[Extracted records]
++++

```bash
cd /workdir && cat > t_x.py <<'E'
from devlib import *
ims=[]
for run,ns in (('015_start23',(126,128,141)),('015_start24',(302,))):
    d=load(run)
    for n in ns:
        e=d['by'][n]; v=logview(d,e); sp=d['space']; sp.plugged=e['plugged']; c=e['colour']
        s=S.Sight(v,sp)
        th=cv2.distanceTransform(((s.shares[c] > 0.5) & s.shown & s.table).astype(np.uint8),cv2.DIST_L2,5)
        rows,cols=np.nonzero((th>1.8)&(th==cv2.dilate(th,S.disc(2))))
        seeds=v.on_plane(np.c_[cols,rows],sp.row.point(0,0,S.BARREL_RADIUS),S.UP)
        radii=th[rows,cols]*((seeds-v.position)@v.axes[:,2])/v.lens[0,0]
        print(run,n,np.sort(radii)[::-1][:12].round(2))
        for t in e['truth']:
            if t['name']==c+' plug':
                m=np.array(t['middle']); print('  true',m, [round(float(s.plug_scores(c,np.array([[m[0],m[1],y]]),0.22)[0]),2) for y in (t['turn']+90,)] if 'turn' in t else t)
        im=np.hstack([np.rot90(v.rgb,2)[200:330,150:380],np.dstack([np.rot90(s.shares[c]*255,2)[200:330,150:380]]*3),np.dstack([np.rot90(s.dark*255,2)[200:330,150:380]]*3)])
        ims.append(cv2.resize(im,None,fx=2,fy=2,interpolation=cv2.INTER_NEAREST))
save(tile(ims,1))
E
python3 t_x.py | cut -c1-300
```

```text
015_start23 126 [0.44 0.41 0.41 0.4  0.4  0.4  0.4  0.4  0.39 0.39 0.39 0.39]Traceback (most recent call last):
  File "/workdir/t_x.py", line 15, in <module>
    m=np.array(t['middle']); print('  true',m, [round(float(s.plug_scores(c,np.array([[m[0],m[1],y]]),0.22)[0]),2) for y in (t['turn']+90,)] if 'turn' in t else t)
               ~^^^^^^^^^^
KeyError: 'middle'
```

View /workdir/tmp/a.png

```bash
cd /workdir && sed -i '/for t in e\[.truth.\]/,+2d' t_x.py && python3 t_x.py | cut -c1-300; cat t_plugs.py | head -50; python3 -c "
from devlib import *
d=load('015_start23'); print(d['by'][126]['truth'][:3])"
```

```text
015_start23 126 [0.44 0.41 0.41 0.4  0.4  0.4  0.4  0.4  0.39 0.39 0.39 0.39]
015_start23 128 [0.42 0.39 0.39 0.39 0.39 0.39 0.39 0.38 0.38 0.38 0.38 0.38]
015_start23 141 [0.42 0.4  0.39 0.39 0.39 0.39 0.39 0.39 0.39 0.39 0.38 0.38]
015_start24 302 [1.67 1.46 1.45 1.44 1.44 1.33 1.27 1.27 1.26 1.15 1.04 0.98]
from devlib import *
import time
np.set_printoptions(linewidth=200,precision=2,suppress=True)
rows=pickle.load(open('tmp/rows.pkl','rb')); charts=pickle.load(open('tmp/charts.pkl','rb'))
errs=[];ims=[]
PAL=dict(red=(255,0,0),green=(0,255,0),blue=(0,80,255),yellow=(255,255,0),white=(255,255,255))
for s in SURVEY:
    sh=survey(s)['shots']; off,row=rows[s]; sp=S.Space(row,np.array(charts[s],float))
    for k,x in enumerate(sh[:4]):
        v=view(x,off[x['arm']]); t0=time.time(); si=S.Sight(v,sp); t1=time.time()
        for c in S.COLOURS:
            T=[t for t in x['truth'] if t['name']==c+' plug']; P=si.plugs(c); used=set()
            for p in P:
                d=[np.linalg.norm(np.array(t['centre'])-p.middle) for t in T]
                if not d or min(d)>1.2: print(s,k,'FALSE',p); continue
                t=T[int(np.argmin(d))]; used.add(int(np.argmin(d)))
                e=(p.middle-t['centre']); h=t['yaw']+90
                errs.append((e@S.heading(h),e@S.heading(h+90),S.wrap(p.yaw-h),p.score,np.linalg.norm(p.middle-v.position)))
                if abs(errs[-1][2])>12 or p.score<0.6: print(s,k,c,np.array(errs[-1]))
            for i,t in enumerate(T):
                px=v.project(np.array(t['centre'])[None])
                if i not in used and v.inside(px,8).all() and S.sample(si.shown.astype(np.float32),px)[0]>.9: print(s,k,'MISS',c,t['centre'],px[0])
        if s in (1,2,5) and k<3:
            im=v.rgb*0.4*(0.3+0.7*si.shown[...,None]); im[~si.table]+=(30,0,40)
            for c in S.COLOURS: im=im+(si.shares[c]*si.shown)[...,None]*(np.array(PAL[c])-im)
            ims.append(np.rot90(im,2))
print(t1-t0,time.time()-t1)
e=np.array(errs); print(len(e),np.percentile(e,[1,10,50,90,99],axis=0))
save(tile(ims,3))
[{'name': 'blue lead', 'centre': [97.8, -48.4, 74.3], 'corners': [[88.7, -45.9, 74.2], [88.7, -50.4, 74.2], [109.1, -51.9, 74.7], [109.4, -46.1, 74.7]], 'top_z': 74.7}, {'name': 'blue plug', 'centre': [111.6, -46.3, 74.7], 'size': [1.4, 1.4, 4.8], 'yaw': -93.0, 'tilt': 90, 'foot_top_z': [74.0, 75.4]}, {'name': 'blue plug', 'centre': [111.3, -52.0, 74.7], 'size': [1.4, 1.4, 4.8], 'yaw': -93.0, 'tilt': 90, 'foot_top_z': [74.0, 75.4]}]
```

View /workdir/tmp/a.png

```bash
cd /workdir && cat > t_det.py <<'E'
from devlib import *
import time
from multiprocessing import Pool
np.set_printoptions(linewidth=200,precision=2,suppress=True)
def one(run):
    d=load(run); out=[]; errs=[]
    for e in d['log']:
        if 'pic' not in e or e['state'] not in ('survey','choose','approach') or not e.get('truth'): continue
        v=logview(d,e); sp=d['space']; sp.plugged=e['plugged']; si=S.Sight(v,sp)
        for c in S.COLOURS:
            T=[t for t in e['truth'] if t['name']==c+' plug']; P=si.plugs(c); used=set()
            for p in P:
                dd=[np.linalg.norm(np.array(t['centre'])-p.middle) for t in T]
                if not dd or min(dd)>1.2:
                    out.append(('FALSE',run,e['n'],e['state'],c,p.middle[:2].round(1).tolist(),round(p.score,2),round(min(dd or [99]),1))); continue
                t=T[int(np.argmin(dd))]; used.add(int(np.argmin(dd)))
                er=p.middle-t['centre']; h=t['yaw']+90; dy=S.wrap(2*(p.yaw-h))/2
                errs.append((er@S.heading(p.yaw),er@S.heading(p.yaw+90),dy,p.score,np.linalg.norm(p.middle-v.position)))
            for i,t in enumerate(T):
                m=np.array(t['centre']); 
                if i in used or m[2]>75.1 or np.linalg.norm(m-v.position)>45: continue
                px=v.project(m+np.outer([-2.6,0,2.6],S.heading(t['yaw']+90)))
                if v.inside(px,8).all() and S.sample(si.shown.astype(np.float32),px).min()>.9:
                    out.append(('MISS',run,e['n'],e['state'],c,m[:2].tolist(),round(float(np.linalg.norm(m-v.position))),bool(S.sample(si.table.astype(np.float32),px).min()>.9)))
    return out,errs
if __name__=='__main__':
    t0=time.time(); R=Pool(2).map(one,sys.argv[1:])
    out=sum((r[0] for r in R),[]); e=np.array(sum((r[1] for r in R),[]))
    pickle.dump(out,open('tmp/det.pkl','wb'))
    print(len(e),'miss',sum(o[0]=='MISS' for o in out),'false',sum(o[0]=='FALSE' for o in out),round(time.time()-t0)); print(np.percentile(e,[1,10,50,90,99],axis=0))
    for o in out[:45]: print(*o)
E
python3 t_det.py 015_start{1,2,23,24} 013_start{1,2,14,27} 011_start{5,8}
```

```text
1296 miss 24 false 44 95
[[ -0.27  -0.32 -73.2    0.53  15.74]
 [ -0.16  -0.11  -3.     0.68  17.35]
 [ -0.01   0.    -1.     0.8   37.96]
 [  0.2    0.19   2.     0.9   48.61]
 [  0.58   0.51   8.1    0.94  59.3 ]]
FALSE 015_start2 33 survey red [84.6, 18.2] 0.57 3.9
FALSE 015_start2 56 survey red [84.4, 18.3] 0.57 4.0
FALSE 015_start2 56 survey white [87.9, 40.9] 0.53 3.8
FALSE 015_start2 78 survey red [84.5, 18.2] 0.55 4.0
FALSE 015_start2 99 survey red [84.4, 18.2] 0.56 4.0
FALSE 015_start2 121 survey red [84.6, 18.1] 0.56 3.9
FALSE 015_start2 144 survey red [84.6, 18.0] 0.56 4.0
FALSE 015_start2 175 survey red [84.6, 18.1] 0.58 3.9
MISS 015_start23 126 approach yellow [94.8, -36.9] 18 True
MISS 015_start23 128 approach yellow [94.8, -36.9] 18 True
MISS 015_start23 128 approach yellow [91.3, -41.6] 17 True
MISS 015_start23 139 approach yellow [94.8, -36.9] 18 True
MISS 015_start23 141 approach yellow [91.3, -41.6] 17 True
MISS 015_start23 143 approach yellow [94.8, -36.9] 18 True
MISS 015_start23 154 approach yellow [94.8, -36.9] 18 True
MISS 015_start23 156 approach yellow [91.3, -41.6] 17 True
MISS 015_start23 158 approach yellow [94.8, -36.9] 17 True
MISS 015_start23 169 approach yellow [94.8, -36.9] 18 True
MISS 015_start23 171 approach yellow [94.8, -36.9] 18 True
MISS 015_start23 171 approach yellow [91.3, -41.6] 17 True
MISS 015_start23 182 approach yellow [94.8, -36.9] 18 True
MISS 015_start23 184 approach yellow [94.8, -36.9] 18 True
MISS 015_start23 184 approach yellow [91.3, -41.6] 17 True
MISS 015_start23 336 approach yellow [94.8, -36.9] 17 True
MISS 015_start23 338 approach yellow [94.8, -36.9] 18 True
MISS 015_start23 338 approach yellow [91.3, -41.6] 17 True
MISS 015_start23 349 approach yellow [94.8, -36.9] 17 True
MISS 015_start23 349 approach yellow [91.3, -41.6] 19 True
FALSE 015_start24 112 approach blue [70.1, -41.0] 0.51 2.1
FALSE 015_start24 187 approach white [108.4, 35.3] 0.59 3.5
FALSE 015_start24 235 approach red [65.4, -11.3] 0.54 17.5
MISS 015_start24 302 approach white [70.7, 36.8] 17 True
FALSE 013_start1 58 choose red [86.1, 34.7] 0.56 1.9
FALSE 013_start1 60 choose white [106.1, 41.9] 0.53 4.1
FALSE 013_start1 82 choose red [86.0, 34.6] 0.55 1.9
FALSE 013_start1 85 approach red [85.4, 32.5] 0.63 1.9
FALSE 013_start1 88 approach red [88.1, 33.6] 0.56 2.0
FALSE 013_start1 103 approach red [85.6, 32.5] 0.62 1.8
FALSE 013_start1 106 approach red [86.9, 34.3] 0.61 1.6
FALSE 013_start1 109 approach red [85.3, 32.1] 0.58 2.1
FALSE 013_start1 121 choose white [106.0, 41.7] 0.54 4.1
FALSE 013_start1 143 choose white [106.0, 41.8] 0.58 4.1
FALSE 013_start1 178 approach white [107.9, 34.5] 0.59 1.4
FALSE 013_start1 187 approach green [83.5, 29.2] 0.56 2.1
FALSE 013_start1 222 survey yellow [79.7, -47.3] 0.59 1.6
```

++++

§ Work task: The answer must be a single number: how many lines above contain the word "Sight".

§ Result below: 3